Former Gov. Ben Cayetano is using the attention he’s getting as a victim of negative campaigning by Pacific Resource Partnership to fuel his own negative campaign against U.S. Sen. Brian Schatz.
Cayetano, who backs U.S. Rep. Colleen Hanabusa against Schatz, demanded that Schatz fire Andy Winer as his chief of staff because Winer advised PRP in its campaign against him for mayor.
He never complained when Winer was a hired gun for candidates he favored, such as Duke Bainum against Mufi Hannemann for mayor, former U.S. Sen. Daniel Akaka and U.S. Sen. Mazie Hirono.
More recently, Cayetano hijacked a Facebook discussion to mount a John McCain-like attack on President Barack Obama’s Syria policy and declared, "Let’s call a spade a spade." Seriously?
He segued from castigating Obama into an extended attack on Schatz for supporting the president’s policy, when in fact Schatz and Hanabusa were similarly skeptical of U.S. military involvement in Syria.
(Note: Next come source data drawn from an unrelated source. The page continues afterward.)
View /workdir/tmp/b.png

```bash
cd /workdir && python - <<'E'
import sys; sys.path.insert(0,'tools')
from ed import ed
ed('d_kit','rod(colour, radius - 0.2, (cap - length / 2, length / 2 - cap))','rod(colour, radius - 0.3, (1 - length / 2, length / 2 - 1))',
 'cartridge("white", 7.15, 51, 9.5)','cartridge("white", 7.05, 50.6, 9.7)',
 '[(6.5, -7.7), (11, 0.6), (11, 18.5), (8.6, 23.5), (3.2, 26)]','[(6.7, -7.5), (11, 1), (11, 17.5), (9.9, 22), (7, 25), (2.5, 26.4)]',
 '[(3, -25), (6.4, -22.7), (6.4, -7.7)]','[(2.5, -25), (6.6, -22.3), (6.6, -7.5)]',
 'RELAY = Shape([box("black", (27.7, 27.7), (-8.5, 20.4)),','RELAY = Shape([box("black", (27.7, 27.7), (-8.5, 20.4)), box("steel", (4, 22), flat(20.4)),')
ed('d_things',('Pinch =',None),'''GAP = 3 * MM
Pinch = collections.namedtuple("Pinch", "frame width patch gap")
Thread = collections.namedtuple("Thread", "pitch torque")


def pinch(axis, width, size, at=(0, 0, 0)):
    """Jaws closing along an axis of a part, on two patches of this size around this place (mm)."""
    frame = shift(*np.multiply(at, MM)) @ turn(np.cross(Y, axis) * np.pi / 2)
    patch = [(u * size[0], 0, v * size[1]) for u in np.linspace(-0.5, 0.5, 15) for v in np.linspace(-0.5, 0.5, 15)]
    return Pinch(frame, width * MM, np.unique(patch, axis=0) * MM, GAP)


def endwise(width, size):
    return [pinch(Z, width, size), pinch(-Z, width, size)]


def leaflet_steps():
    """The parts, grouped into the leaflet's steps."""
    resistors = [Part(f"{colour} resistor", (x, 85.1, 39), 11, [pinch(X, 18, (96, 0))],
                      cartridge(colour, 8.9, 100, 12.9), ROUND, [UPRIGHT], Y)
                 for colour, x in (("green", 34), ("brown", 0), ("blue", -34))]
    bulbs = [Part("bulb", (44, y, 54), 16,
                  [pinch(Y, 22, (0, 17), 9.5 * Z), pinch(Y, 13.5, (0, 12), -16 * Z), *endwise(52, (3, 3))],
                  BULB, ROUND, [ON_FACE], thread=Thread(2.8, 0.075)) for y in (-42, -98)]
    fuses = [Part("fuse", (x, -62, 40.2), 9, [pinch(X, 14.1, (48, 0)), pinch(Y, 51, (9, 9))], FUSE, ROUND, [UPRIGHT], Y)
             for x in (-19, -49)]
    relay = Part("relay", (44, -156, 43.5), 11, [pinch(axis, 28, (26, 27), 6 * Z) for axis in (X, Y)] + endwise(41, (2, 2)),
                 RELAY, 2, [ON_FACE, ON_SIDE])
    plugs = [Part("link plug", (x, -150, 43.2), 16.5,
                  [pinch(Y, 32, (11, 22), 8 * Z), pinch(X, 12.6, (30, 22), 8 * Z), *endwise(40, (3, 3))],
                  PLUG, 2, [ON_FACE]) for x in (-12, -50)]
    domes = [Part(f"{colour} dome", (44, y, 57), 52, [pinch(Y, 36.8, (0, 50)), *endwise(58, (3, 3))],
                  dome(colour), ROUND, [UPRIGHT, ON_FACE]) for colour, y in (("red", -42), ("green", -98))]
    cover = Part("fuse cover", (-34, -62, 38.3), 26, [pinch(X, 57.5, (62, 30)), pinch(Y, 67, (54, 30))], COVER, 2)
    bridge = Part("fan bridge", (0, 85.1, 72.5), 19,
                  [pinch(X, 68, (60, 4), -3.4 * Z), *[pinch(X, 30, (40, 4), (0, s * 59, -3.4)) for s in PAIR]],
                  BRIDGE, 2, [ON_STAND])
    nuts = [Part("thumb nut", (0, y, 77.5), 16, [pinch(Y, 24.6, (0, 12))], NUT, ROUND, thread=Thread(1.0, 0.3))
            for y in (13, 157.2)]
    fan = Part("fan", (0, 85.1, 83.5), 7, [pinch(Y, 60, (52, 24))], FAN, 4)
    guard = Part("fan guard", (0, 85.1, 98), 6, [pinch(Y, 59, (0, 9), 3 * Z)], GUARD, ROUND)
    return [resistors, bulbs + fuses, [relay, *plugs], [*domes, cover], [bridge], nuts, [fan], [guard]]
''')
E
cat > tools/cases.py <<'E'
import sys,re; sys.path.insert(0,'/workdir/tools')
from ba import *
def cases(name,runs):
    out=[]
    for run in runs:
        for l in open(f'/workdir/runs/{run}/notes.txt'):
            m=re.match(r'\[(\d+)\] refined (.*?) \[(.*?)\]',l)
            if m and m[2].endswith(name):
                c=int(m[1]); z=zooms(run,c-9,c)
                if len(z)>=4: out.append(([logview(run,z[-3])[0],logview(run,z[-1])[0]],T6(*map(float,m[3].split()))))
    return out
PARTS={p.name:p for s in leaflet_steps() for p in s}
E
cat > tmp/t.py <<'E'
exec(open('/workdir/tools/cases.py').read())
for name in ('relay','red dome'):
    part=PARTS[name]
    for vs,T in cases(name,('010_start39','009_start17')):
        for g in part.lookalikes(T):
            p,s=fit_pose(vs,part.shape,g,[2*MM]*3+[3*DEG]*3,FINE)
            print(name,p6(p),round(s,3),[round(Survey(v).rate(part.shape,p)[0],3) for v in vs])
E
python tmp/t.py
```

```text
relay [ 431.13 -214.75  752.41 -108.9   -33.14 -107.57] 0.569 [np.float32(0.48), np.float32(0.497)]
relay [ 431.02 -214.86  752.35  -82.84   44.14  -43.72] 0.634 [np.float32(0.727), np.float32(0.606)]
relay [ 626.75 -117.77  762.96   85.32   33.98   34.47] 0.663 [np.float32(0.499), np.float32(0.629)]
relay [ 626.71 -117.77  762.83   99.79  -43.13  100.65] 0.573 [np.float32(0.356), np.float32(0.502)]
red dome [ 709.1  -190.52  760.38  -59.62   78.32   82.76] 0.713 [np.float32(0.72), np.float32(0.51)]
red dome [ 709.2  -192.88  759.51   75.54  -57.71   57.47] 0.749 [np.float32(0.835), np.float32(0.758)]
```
Cayetano says he supports Hanabusa because of their mutual respect from working together, but there was little apparent respect in their battles when her start in the state Senate overlapped his final years as governor.
Hanabusa led a Senate move to oust Cayetano’s attorney general, Margery Bronster, in the middle of Bronster’s investigation of corrupt Bishop Estate trustees.
Trustee Henry Peters was a power in Hanabusa’s Waianae district, and she was in contact with trustee Richard "Dickie" Wong, a former Senate president, for advice on how to attain that position herself.
Senators also ousted Cayetano’s budget director, Earl Anzai, and Cayetano responded by appointing Anzai attorney general, leaving Hanabusa to publicly wonder whether Cayetano was thumbing his nose at her or giving her the finger. Lots of mutual respect there.
Then there was Hanabusa’s push in the Legislature to pass a $75 million tax credit for an aquarium proposed by Ko Olina developer Jeff Stone, who had sold Hanabusa her Ko Olina condo and rented her a spacious Fort Street Mall law office.
When Cayetano vetoed the tax credit, saying it served no public purpose, she threw a fit and unsuccessfully sued him. More mutual respect.
Hanabusa later got Gov. Linda Lingle to approve the tax credit, but no aquarium was built.
Cayetano’s support for Hanabusa seems less about respect for work they did than his personal dislike for Schatz.
When I once asked him the reason for it, he answered by spreading a rumor about Schatz’s alleged snub of a top local Democrat, which upon examination turned out to be greatly exaggerated.
While Cayetano has a fair beef about PRP’s mayoral attacks against him, in the Senate contest both Hanabusa and Schatz have run relatively clean campaigns so far.
Most of the negative campaigning in this race has been by Ben Cayetano.